- Born: Belle Gubler June 24, 1928 Kiev, Ukrainian SSR, USSR
- Died: March 11, 1995 London, England
- Occupation(s): Arts patron and fundraiser
- Spouse(s): Harold Shenkman Desmond Smith
- Children: 1 son, 1 daughter

= Belle Shenkman =

Belle Shenkman, (June 24, 1928 – March 11, 1995) was a Ukrainian-born, London-based Canadian arts patron and fundraiser.

==Early life==
Belle Shenkman was born as Bell Gubler was born on June 24, 1928, in Kiev, now the capital of Ukraine. She emigrated to Canada with her parents when she was three months old.

==Career==
Shenkman organized the first European performance by the National Ballet of Canada, held at the London Coliseum in 1972. She became a member of the Order of Canada in 1979.

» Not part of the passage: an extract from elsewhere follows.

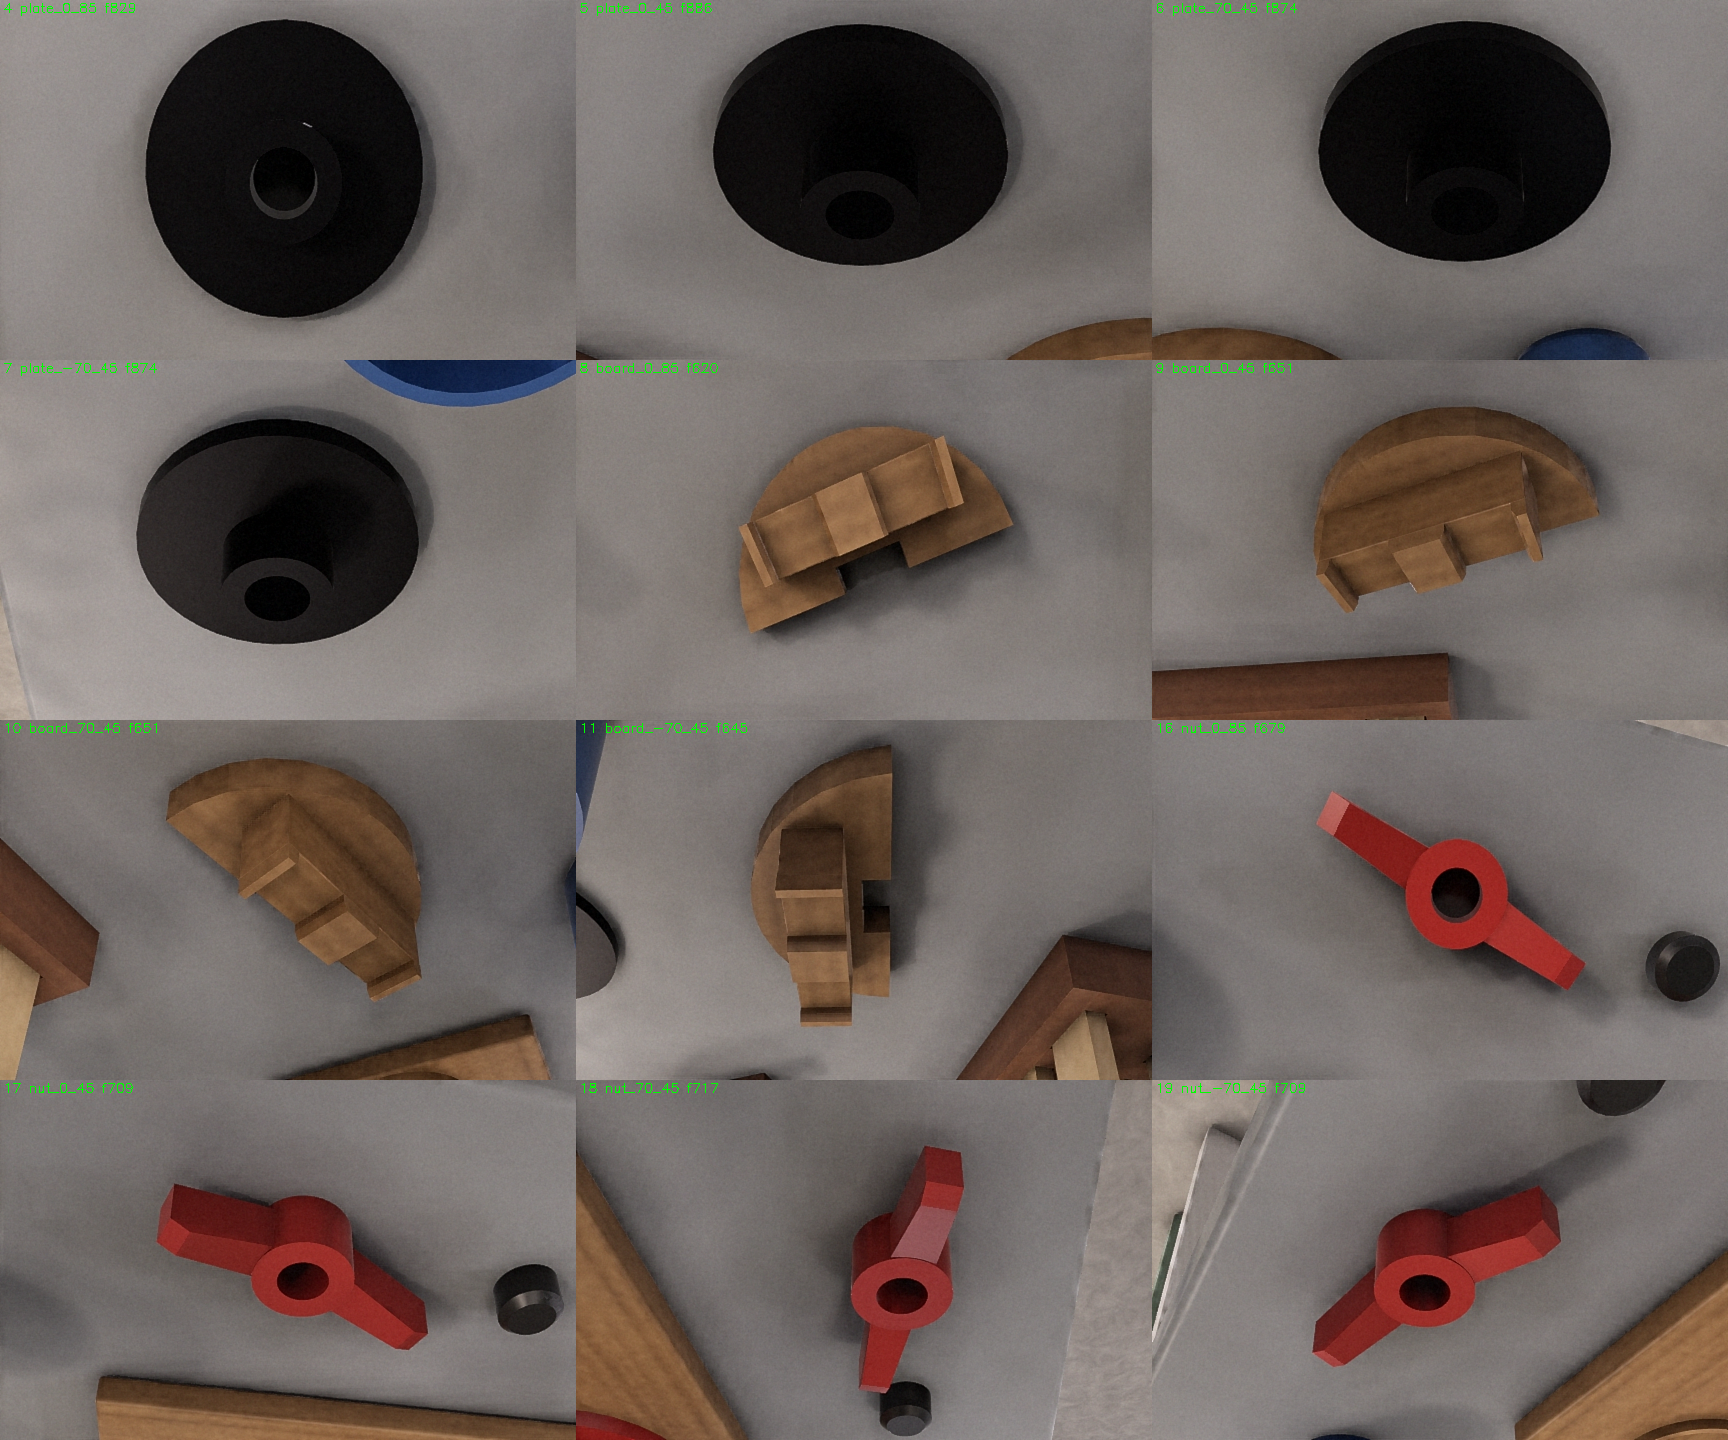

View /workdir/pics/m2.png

Shenkman raised £30,000 for the Royal Winnipeg Ballet in 1982. As a result, it performed at Sadler's Wells in London.

==Personal life, death and legacy==
Shenkman, then Gubler, married Harold Shenkman in 1948. They had a son, William, and a daughter, Dasha, and later divorced. She married Major General Desmond Smith in 1979; he died in 1991.

Shenkman died on March 11, 1995, in London. The Belle Shenkman Room at the Royal Academy of Arts is named in her memory.